Возле их скамейки по асфальту расхаживали голуби. Рябина присмотрелась: они склевывали остатки рассыпанного арахиса.
– А давайте созвонимся, когда вы вернетесь в Харьков? Я тоже уезжаю завтра утром.
– Давайте, - ответила Рябина без особого воодушевления
и присела на скамейку.– Только я тебе, Миша, сразу хочу кое-что сказать. Можно?
– Конечно.
– Я еврейка, да. Как ты выражаешься, галактическая. И бабушка моя, если тебя это волнует, тоже еврейка. Но я, видишь ли, шлимазл. Страдаю дромоманией в тяжелой форме. Беременна неизвестно от кого. И, можно сказать, наркоманка.
Все это она произнесла с затаенным сладострастием. Словно нищий, обнажающий прилюдно свои язвы. Но парень был простоват и не расслышал в ее голосе этих специфических модуляций.
– Так что...
– она скроила разочарованную гримаску и щелкнула языком.
– Но это ведь лечится?
– опечалился парень.
– Поодиночке - да. А все разом - нет, не лечится. Ладно, Миш, я пошла. А вон и подруга моя идет. Живая и здоровая, ура. А то беременным нельзя волноваться! Всего тебе доброго.
– Погодите, - парень пошарил в карманах ветровки и вытащил ручку и записную книжку.
– Дадите мне ваш телефон? Я позвоню.
– Запросто. Пиши, - и она продиктовала цифры.
И он записал их в книжку. А потом они попрощались.
* * *
Воспоминание о забавном парне развеселило Рябину. Даже тошнота отступила. Она окончательно проснулась и была готова к новому дню. Ей надоело валяться на пенке. К тому же в спальнике становилось жарко. Она встала, надела платье, поверх накинула просторный мужской свитер: она спала в этом свитере в холодные ночи и согревалась по утрам, пока воздух еще не стал окончательно теплым, а сырость не высохла.
Зола в кострище давным-давно остыла. Одно бревно так и не успело прогореть - они с Мухой погасили его для безопасности. Они ложились засветло. Было рискованно жечь костер в темноте, когда пламя заметно издалека - с неба, с воды, из леса. Неизвестно, какой человек или зверь может заглянуть на огонек.
Слабый утренний ветер, дувший с моря, прошелся по листьям, пошуршал ими. Взметнул невесомую золу кострища. Баклажка была пуста: они поленились сходить за водой с вечера, но у Рябины оставалось немного в кружке.

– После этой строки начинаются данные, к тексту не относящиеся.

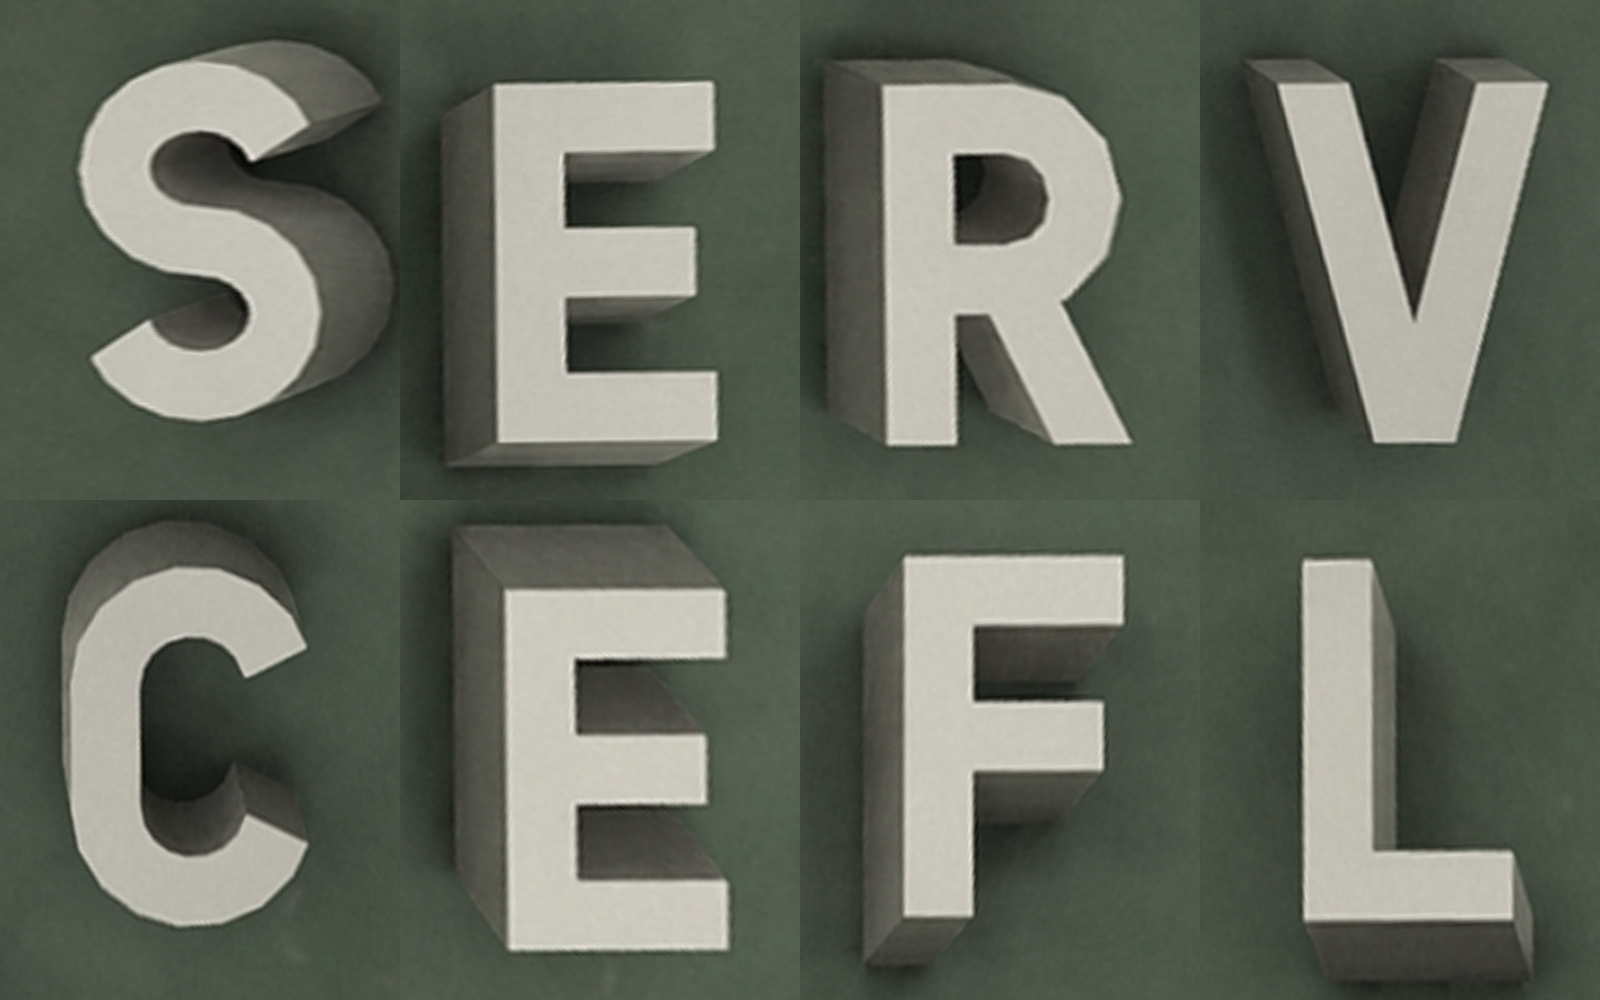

Она подняла глаза: прямо перед ней расстилалось море. Увидев его, она моментально забыла и про костер, и про воду, и про опасности, которые подстерегали на каждом шагу - опасности как физические, так и метафизические. Море стояло громадное, отвесное. На горизонте кромка его была размыта, нежно сливаясь с небом: день обещал быть жарким. Море сияло, переливалось, словно кто-то нарочно покачивал его в руках. Оно притягивало. Рябина надела вьетнамки, перекинула через плечо мятое полотенце, не просохшее до конца после вечернего купания, и зашлепала по тропинке.
Море лежало рядом - метрах в ста от стоянки со спящей Мухой.
Это была крошечная бухта среди скал, безлюдная даже в разгар лета.
Рябина разделась догола, сложила вещи, спустилась к воде. Остывшая за ночь вода еще не прогрелась, но холод ее не пугал. Это Муха не любила и боялась моря - редко купалась, далеко не плавала. С отвращением всматривалась в воду, плещущую среди косматых валунов. В ее кипящие, подсвеченные солнцем омуты. А Рябина могла смотреть на воду сколько угодно, как другие смотрят в горящее пламя.